Un absentéisme « similaire aux autres années »
Le ministère ne pouvait cependant « qu’en appeler à la responsabilité individuelle » pour les étudiants qui se savent cas contact ou malades. Mais finalement, rien n’empêchait ces derniers de venir. « La pression des cours avec ses chances limitées est énorme, observe Élouan Morcel. Certains ont très bien pu faire ce choix et je ne suis pas le seul à penser que si j’en connaissais, je ne les jugerais pas ».
Nous n’avons pas pu obtenir de témoignages d’étudiants ayant passé l’examen. Ou restés chez eux pour se conformer à la note. À propos de l’absentéisme constaté les 7 et 8 décembre, la faculté nous informe qu’elle a été « similaire aux autres années ». « Ils étaient un peu moins de 600 à passer cette épreuve.
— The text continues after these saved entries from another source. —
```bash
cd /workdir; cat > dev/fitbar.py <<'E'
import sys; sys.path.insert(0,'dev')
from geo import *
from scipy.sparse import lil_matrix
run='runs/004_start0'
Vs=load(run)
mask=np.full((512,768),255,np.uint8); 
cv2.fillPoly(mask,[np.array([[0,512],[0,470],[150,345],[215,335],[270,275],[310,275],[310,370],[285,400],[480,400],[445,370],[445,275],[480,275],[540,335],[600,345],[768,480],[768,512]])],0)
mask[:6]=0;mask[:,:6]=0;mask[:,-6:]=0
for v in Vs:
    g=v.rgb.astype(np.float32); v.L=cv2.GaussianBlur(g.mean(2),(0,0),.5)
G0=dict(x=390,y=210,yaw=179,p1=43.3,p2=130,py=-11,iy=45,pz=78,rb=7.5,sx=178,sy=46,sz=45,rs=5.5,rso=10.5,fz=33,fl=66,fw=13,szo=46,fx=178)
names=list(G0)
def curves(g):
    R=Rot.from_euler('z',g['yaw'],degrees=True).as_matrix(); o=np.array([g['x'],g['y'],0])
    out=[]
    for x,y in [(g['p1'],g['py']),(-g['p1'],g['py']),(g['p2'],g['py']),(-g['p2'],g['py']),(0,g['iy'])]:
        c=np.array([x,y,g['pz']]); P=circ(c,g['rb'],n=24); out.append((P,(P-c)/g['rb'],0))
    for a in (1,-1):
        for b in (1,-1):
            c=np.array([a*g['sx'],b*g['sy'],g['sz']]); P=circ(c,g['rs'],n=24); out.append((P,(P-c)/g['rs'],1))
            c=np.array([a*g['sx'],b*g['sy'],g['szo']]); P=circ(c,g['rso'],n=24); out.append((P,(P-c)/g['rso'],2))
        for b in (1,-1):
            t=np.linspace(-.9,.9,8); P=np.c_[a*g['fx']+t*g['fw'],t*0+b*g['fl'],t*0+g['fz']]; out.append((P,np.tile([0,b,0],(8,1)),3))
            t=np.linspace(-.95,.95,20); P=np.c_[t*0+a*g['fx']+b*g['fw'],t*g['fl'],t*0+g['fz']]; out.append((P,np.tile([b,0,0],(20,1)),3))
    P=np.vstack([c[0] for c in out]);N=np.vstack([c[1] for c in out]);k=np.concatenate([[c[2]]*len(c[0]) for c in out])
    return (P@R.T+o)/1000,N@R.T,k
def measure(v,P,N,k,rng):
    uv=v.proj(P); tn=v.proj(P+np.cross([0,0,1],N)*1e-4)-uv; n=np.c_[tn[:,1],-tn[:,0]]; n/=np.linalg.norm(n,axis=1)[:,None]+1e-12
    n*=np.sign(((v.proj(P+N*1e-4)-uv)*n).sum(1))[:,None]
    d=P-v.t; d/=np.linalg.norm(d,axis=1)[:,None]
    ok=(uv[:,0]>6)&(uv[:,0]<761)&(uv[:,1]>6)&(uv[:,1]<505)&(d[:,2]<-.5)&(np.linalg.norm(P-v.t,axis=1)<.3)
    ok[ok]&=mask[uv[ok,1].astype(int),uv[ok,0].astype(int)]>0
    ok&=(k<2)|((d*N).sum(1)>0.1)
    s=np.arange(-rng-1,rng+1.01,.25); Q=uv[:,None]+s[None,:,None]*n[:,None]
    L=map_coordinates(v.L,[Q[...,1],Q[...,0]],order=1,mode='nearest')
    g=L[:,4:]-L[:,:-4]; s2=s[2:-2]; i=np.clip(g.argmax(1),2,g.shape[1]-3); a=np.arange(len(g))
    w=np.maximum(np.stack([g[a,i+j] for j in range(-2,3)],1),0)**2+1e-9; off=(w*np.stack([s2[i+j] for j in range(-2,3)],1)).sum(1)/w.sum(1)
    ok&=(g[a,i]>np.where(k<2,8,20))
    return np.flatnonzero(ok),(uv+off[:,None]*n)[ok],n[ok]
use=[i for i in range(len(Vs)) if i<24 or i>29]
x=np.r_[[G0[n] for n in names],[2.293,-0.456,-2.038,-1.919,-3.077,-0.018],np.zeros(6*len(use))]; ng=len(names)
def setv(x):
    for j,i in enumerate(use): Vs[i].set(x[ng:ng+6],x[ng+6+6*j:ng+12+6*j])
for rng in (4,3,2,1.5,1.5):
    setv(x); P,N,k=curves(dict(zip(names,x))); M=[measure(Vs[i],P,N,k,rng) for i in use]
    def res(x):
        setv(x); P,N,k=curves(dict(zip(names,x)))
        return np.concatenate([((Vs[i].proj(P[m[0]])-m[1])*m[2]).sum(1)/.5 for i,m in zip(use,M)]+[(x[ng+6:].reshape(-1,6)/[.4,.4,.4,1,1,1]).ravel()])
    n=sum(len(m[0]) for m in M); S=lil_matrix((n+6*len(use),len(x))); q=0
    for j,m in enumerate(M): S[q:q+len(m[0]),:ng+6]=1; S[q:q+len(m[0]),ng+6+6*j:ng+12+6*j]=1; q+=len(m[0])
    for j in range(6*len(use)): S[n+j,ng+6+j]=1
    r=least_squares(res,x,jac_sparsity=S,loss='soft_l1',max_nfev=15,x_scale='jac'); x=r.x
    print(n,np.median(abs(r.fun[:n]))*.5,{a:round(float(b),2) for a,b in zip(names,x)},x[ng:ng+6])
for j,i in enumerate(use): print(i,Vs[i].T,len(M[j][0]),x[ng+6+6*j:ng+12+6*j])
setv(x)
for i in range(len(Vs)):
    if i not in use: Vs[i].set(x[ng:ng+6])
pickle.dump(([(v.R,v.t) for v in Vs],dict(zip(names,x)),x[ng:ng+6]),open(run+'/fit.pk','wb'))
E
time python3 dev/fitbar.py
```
C’est compliqué de donner les chiffres exacts de présence car ils varient déjà d’une année à l’autre, pour toutes sortes de raisons, précise Philippe Berthelot. Cette année, le contexte provoque plus de décrochages. » Et pas forcément parce que l’on a été malade.
Une salle pour ceux ayant des symptômes… en plein examen
Reste un élément. Dans un communiqué, l’université Jean-Monnet précisait : « Comme il était également prévu dans ce texte (la note du ministère, NDLR), pour les étudiants pouvant présenter des signes cliniques (toux, fièvre …) en cours d’examen, une salle dédiée était réservée. » À ce compte-là, pourquoi ne pas avoir accordé la même salle aux cas contacts et Covid avérés ? Le ministère n’a pas répondu à cette question là… Et nous n’avons pas pu savoir si des cas suspects en cours d’examen ont effectivement été constatés à Saint-Étienne.
Au final, compte tenu de l’ensemble de ces éléments, il est possible que personne n’ait eu à souffrir réellement de la situation. « Nous n’aurons pas de retour sur les certificats justifiant un absentéisme avant la fin décembre », annonce Philippe Berthelot.
¹ Certains médias nationaux s’étaient emparés du sujet : par exemple Le Figaro, Le Parisien ou encore LCI.
² Fédération des associations de Saint-Étienne étudiantes. Avec quatre autres associations, elle a publié un communiqué demandant le retrait de la note.